The fall and winter seasons can wreak havoc on your bar or restaurant’s patio if you’re not prepared. However, taking the right steps can ensure that it’s weatherproof before these treacherous seasons begin. We’re going to show you what you should do to make sure your outdoor dining space is prepared for the worst while looking its best.
When it comes to outdoor dining, one element that you must pay attention to is the furniture. Too many bars and restaurants buy furniture that looks good during the day but becomes a liability when a storm kicks in. What is the right kind of furniture? Well, there are a few schools of thought on the topic:
First, heavy chairs that incorporate metal and wood (especially pressure-treated wood) are a very good idea for most businesses. Not only will these items stay put during a windy day, but they can hold up to the elements very well. In fact, on the right patio, you may be able to leave them out all fall and winter if you lack the storage space.
The second popular option is wicker furniture with cushions for seating. While you will need to remove the cushions in the winter, the wicker furniture can withstand the elements while suffering little damage. For tables, you’ll want all metal or synthetic wood that is too heavy to lift or anchored for the sake of durability and security.
Many bars have a patio that is entirely open to the elements or uses umbrellas to shield their customers from sunlight and rain. While that can work if you have a small space that is easy to take down over the winter, bars with medium and large patios should consider putting up a fixed hard top cover. Not only can that give your patrons more room to sit throughout their time in the bar or restaurant, but it can contribute to better weatherproofing. Your patio surface will suffer less damage, you can leave the furniture out with confidence, and it will save your staff from having to shovel if you get snow in the winter. Although it’s not practical for every bar or restaurant, it’s still something important to consider.
Another significant way to improve the weatherproofing in your patio is to invest in the outdoor bar top and a liquor cart. A lot of bars have a place to order and receive alcohol on their patio, but not all of them are capable of handling harsh weather and temperatures. Even if you have a hard top over your patio, you must pick a sturdy, attractive bar top. There are two ways you can approach this. First, you can invest in a heavy-duty bar top that will be able to handle anything that the weather and your patrons throw at it. While stainless steel and aluminum are not likely to let you down anytime soon, it might not mesh well with your bar’s aesthetic. Synthetic wood or finished wood can stand up to damage, wetness, and wild temperature changes.

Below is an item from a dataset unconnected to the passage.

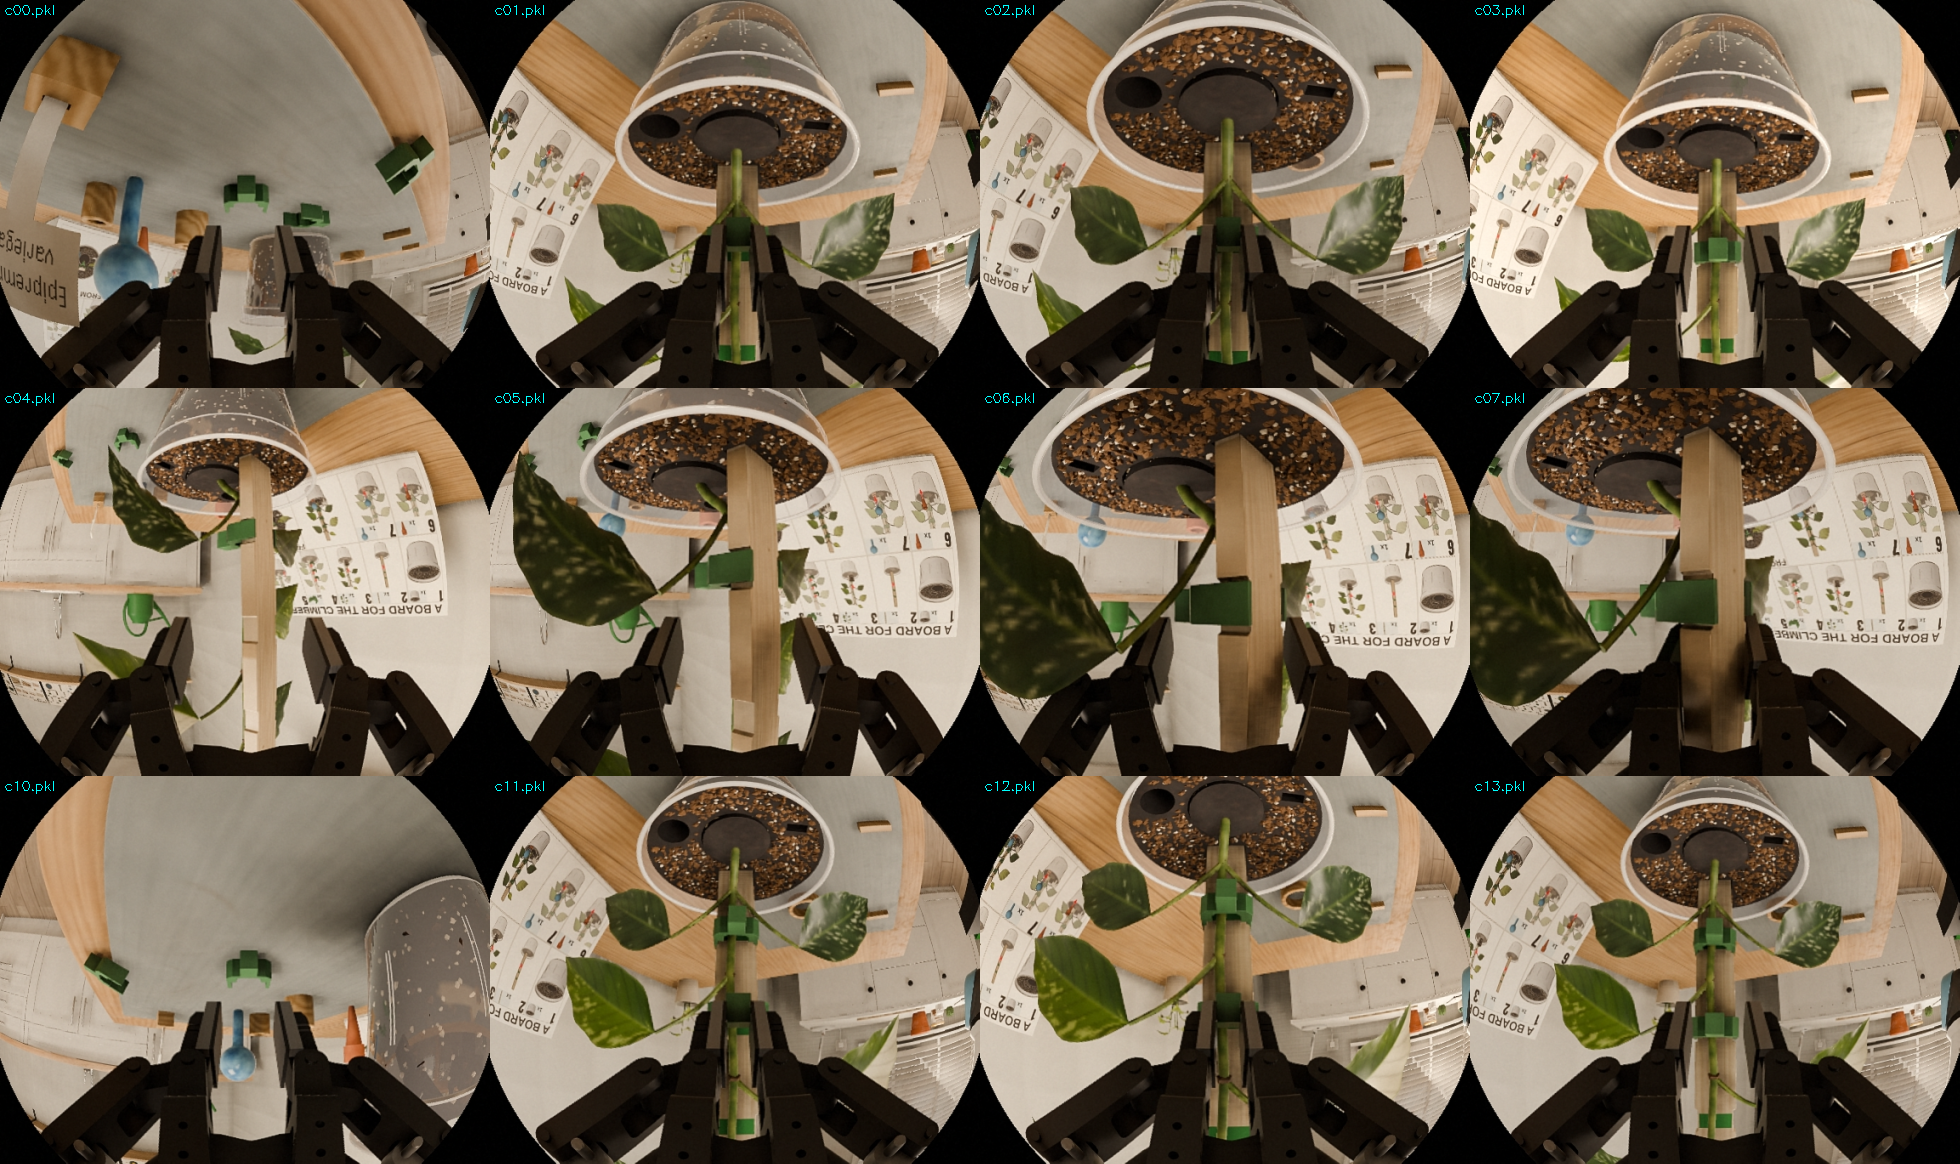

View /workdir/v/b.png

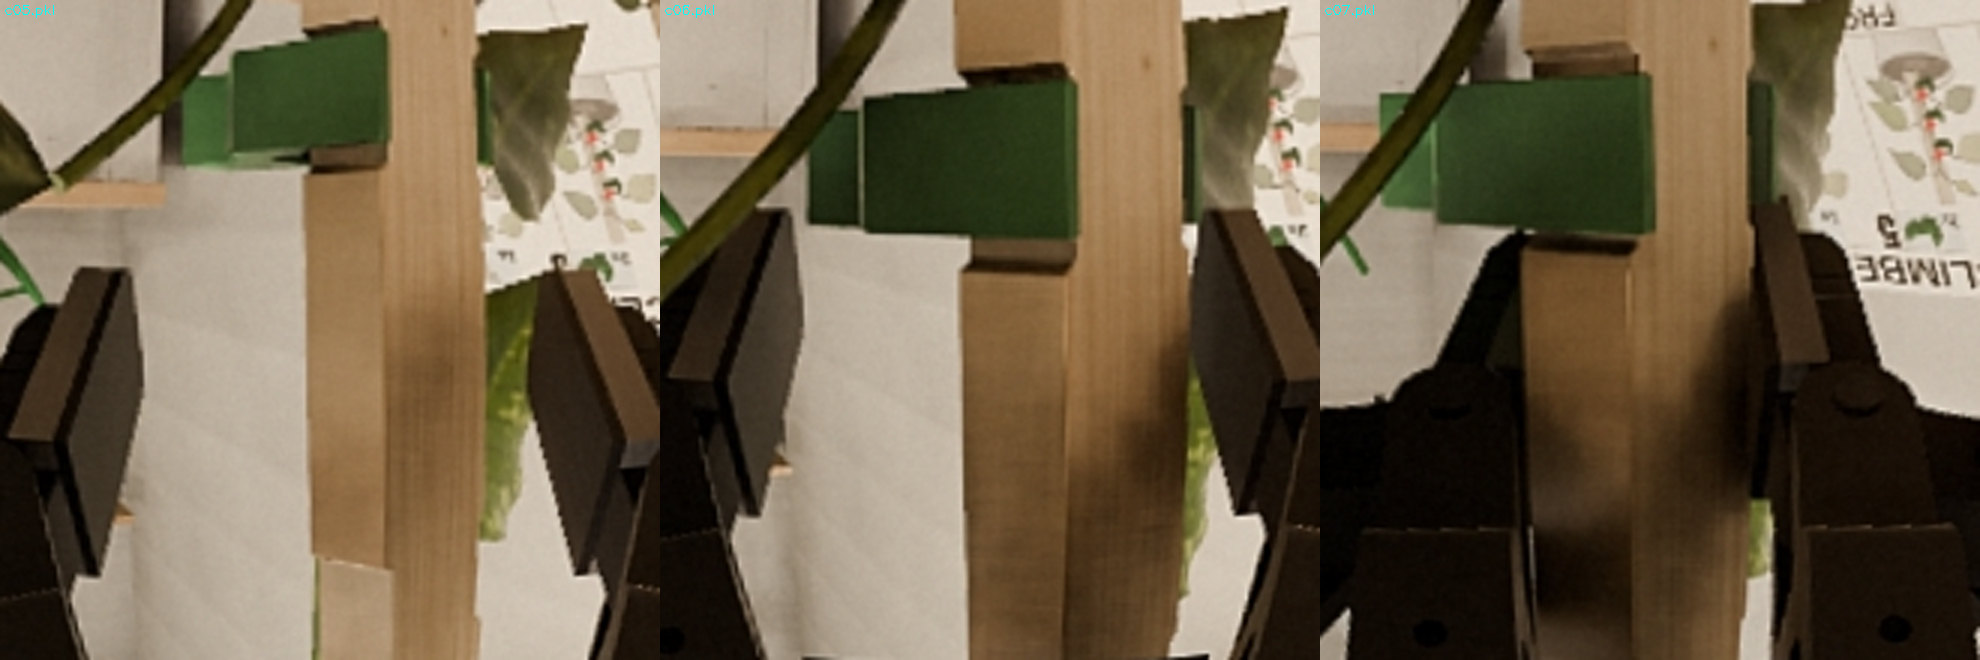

The second approach is for bars with a hard top over their bar. For these, you can utilize all the materials listed above as well as tile and granite. You’ll have a much easier time matching the bar top to the rest of your bar, and you don’t have to worry about too much direct interaction with the elements.
Another thought regarding outdoor bars is to get a quality liquor cart. That way, your bartenders can access what they need without having to leave out the liquor in the event of an unfortunate weather occurrence. Not only does that help the bar in terms of product loss, but it can also mitigate potential damage from bottles blowing over.
A significant aspect of weatherproofing a patio that is often ignored is the surface of the patio. Many bar owners think, “there’s concrete, what more do you want?” That’s not the best way of thinking, though. Instead, it’s a good practice to prepare your patio surface by ensuring that water doesn’t puddle on your patio. It should run off completely. Not only is that beneficial because patrons can go outside right after a rainstorm ends, but it will cut down on the appearance of ice on the patio. Water, leaves, and ice are all slipping hazards that can be cut down by using the right materials and ensuring a proper level. Also, having mats at the entry and exit of the patio to help people clean and dry their feet reduces water and snow getting tracked inside. These are minor changes, but they could save money on the bar’s insurance bill.
Weatherproofing your patio is not only about passively protecting the items on your patio. It means that you should have a plan in place and people responsible for maintaining the integrity of the patio and items on it. For example, when bad storms are in the forecast, it’s important to bring in any furniture that could blow away or become a missile. Not only will that reduce costs from losing patio sets in the storms, but it lessens the chances that your business will be struck by anything that was left outside. Metal chairs, tables, and umbrellas can slam into panes of glass and vehicles, costing your business dearly. The plan for weatherproofing your patio in the event of storms should be clearly outlined and identify which people in the building are responsible for performing each task. That is the best way to ensure the safety of the people and the bar’s property.
Getting your bar or restaurant patio ready for all seasons can require a fair amount of thought. These ideas can help you set up your patio and confidently stay ready for all kinds of weather. It’s never too early or late to do an audit on your current patio situation and get it in hand so that it’s not something you have to worry about later on.